Di seberang jalan itu, Will Greyson sedang memperhatikan Hanna dan Sean yang sedang tarik ulur dari balik jendela kaca. Will tersenyum miring menikmati pertunjukan itu. 

”Apa itu menarik?” tanya Kimberley yang duduk di hadapan Will.

Will melirik Kimberley. ”Ya, sedikit menghibur. Aku hanya merasa kasihan saja pada pria itu. Ia menjatuhkan harga diri seorang pria. Dan si wanita itu sangat tidak memiliki empati. Benar-benar bukan sifat seorang wanita.” Will memaparkan dengan rinci yang ia saksikan barusan.

Bibir Kimberley melengkung hingga membentuk garis di sudut. ”Lalu, bagaimana dengan ku? Coba ceritakan aku gadis seperti apa?” Kimberley hanya ingin tahu, siapa dirinya di hati Will.

Will terdiam sejenak. Ia ragu mengungkapkannya. Sebenarnya ia ingin menyatakan rasa yang ada di hati.
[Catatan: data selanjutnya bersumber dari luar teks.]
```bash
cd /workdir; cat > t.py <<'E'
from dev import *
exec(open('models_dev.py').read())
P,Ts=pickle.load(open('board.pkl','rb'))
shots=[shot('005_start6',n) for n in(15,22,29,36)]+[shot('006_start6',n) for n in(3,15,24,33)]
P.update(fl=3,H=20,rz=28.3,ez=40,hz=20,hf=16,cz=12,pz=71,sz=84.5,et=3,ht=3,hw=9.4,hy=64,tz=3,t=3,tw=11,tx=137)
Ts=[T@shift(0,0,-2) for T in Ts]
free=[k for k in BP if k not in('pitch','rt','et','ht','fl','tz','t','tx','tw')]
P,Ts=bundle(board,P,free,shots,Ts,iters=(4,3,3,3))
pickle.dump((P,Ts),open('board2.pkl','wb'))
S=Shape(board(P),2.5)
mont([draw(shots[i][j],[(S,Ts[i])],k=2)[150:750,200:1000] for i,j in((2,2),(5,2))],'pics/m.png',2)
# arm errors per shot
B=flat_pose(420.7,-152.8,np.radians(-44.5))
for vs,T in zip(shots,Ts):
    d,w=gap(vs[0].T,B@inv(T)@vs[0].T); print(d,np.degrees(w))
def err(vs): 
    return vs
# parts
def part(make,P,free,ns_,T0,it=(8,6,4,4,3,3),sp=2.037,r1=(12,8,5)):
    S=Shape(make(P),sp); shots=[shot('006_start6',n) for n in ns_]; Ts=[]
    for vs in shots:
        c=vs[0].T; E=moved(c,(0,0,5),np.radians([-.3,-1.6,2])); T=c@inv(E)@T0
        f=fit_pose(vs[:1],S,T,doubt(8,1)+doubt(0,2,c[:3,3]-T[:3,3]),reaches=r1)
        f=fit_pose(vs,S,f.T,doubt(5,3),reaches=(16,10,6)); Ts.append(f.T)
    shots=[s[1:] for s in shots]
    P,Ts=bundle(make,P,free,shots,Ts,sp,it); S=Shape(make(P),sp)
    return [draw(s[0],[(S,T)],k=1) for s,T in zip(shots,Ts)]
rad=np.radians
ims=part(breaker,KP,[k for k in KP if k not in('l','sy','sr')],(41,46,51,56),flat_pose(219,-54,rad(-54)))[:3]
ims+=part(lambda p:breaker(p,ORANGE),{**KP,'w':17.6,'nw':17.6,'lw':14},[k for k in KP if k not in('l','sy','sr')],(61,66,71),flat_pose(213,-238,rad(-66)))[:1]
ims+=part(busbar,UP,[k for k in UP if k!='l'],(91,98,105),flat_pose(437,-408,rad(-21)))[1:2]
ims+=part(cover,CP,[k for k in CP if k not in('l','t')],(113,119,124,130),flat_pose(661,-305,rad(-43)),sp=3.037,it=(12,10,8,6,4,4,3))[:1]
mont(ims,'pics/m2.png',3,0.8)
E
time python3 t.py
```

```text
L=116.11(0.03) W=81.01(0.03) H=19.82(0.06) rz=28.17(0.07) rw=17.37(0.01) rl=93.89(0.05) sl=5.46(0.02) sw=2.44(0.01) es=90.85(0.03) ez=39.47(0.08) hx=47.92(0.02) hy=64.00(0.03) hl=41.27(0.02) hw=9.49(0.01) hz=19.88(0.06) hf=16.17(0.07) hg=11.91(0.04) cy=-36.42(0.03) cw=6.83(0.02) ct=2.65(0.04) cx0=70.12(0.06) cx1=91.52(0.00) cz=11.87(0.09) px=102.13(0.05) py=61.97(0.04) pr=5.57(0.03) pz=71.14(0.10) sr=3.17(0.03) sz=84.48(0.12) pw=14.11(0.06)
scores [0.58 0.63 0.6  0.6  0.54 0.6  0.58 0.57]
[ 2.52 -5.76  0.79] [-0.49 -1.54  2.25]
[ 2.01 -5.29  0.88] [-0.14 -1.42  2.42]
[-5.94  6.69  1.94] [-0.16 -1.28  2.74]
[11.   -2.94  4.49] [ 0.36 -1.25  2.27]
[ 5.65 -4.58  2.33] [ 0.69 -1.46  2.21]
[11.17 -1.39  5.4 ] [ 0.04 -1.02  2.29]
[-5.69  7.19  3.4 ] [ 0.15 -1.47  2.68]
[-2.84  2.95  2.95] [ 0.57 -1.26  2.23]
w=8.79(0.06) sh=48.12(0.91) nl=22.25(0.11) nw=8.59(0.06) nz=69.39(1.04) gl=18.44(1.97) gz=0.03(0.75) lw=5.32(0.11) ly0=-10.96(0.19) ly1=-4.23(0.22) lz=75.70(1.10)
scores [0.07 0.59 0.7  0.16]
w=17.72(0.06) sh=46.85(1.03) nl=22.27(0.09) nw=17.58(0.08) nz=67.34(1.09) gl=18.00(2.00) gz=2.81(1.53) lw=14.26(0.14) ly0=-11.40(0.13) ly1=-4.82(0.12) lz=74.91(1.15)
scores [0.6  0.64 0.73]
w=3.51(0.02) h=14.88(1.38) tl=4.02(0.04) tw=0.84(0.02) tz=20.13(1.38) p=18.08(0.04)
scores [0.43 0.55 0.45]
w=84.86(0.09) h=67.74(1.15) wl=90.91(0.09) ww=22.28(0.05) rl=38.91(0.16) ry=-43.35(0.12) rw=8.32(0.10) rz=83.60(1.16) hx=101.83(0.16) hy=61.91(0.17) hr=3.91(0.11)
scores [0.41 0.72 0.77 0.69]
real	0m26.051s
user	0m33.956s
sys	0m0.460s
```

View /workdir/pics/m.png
Tapi, ia mengurung niatnya dalam-dalam. Philophobia yang dideritanya selama ini seakan mengikat Will. Ia takut mengalami penolakan lagi seperti dulu saat ibunya menolak Will.
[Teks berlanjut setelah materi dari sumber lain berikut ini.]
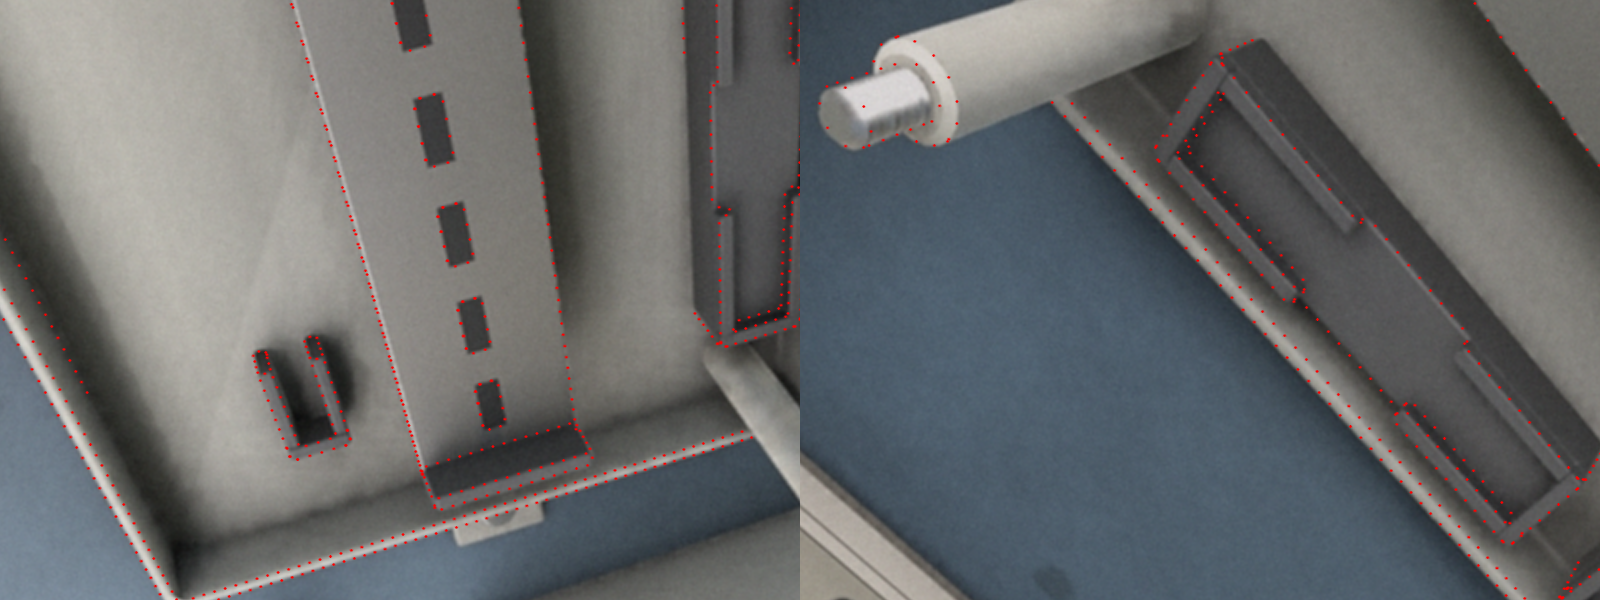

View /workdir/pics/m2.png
”Kau wanita yang anggun.” Balas Will singkat dengan sedikit senyuman.

Kimberley yang mendengar itu merasa bahagia. Ia tanpa ragu meraih tangan Will. 
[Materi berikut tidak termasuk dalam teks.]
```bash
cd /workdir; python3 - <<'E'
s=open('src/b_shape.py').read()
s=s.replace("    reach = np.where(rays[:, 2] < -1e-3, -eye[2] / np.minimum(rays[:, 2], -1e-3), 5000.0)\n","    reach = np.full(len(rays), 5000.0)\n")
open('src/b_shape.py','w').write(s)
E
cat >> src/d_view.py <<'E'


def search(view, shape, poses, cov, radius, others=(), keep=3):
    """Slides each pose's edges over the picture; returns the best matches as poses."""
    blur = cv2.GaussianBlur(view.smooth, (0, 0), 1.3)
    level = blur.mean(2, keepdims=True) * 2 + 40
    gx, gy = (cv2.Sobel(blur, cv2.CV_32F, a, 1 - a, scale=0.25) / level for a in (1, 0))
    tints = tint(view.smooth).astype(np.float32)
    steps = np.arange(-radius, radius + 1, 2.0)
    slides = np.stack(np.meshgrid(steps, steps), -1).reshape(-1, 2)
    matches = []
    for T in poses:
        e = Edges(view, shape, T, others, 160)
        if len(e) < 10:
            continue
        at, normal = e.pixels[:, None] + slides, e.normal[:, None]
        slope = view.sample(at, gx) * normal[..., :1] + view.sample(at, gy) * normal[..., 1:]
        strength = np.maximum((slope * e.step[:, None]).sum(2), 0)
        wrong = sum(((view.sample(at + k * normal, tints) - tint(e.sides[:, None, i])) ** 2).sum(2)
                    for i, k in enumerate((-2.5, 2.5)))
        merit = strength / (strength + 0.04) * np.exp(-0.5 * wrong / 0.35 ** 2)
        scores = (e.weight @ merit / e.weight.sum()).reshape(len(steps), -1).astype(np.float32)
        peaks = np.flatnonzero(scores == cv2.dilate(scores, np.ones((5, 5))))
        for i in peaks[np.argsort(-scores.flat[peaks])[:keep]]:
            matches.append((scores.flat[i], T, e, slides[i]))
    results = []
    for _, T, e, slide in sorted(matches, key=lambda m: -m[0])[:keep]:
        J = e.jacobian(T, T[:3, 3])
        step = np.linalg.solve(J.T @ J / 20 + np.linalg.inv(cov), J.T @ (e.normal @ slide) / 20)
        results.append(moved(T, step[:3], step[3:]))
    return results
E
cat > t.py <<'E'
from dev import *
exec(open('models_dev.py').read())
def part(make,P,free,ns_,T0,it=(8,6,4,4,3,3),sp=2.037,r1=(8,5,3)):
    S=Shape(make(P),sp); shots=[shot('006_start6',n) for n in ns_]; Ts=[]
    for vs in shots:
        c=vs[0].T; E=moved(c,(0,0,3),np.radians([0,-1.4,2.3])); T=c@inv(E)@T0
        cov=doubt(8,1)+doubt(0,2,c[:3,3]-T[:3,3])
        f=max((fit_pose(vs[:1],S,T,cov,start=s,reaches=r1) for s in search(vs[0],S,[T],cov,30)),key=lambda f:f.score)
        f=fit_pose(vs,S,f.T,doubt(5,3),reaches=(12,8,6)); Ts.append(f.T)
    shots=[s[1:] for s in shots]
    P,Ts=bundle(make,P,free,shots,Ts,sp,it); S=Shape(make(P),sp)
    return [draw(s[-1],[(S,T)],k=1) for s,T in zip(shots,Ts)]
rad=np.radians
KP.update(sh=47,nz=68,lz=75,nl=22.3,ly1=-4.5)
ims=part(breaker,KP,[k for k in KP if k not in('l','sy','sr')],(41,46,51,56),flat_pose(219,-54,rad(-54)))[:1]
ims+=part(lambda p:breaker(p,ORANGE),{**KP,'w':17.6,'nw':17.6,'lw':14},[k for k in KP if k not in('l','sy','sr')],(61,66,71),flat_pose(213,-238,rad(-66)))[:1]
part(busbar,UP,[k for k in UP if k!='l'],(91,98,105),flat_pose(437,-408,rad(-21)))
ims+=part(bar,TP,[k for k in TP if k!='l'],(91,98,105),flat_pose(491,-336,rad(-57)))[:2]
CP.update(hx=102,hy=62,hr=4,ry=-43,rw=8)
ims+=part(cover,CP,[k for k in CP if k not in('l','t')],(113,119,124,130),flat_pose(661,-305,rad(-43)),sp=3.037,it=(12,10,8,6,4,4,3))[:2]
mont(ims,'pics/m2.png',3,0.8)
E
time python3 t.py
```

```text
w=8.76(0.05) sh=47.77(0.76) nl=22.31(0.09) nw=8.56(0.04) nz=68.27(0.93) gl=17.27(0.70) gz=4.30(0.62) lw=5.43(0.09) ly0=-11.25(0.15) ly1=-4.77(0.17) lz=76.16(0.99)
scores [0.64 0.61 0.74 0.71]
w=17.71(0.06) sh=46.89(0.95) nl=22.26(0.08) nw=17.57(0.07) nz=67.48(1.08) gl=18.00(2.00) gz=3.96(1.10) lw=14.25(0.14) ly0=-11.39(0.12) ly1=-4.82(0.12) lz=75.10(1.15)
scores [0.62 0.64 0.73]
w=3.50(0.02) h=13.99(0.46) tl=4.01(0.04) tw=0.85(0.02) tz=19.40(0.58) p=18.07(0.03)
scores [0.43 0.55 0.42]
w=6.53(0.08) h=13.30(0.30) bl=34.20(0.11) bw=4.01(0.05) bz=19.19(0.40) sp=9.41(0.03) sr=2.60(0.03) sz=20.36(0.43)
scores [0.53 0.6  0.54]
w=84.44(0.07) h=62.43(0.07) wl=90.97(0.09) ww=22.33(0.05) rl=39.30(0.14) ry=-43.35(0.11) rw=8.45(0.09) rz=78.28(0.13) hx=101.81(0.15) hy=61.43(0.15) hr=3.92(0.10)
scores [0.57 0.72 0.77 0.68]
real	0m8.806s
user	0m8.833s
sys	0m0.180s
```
”Terima kasih.” Ucap Kimberley.

Will merasa panik. Bulir-bulir air asin keluar dari setiap pori-pori kulitnya. Jantungnya mulai berdetak cepat yang membuatnya merasa sesak. Will segera menarik tangannya dari Kimberley. Sebenarnya Will tidak suka bersentuhan dengan lawan jenis. Itu memicu philophobia-nya. Kimberley tidak mengetahui Will menderita philophobia. 

Kimberley terkejut dengan tindakan Will. Ia merasa Will tidak menyukainya. Melihat Will yang semakin kesulitan bernapas, Kimberley mendekati Will.

”Will, kau baik-baik saja? Apa kau sakit?” Tanya Kimberley cemas.

Will mengangkat tangan kanannya dan memberikan isyarat pada Kimberley untuk menjauh. Kimberley menurut saja. Wajah Will semakin terlihat pucat. Ia segera bangkit berdiri dan keluar restoran mencari udara segar.

Will setengah membungkuk menopang tubuhnya dengan kedua tangan yang bertumpu di paha. Ia terlihat sangat kesakitan. 

Hanna berhasil melepaskan diri dari cengkraman sean. Ia berlari ke seberang menghindari Sean. 

”Hanna, tunggu aku. Jangan tinggalkan aku Hanna.” Sean memanggil Hanna dengan suara keras sambil menyusul Hanna.

Sesekali Hanna menoleh kebelakang memastikan Sean tetap disana. Namun sial ia malah menabrak Will Greyson. Hingga Hanna jatuh mendarat di atas Will. Hanna terhenyak melihat wajah tampan Will. Ditambah dengan bola mata yang berwarna biru seperti sedalam samudera. Sudah jelas Hanna pasti terpesona.

Kelopak mata Will berkedip berkali-kali. Ada yang aneh. Seketika rasa sesak dan kecemasan Will menghilang. Hanna segera berdiri. Ia segera mengutip selebarannya yang berserakan. 

”Maaf, aku tidak sengaja menabrakmu. aku sedang terburu-buru.” Hanna kembali berlari. 

Will masih terpaku dengan hal yang ia alami. Pertama kali dalam hidupnya ia merasa tenang. Biasanya Will mengalami kepanikan yang parah bila kontak fisik dengan wanita. Tapi, saat Hanna menyentuhnya tadi justru rasa sesak Will hilang. Will melihat kebawah. Ada beberapa selebaran milik Hanna tertinggal. 

Will memungut kertas itu. Ia tersenyum membaca iklan Hanna. 

”Jadi namanya Hanna.” Kemudian Will melipat kertas itu dan menyimpannya dalam saku celana.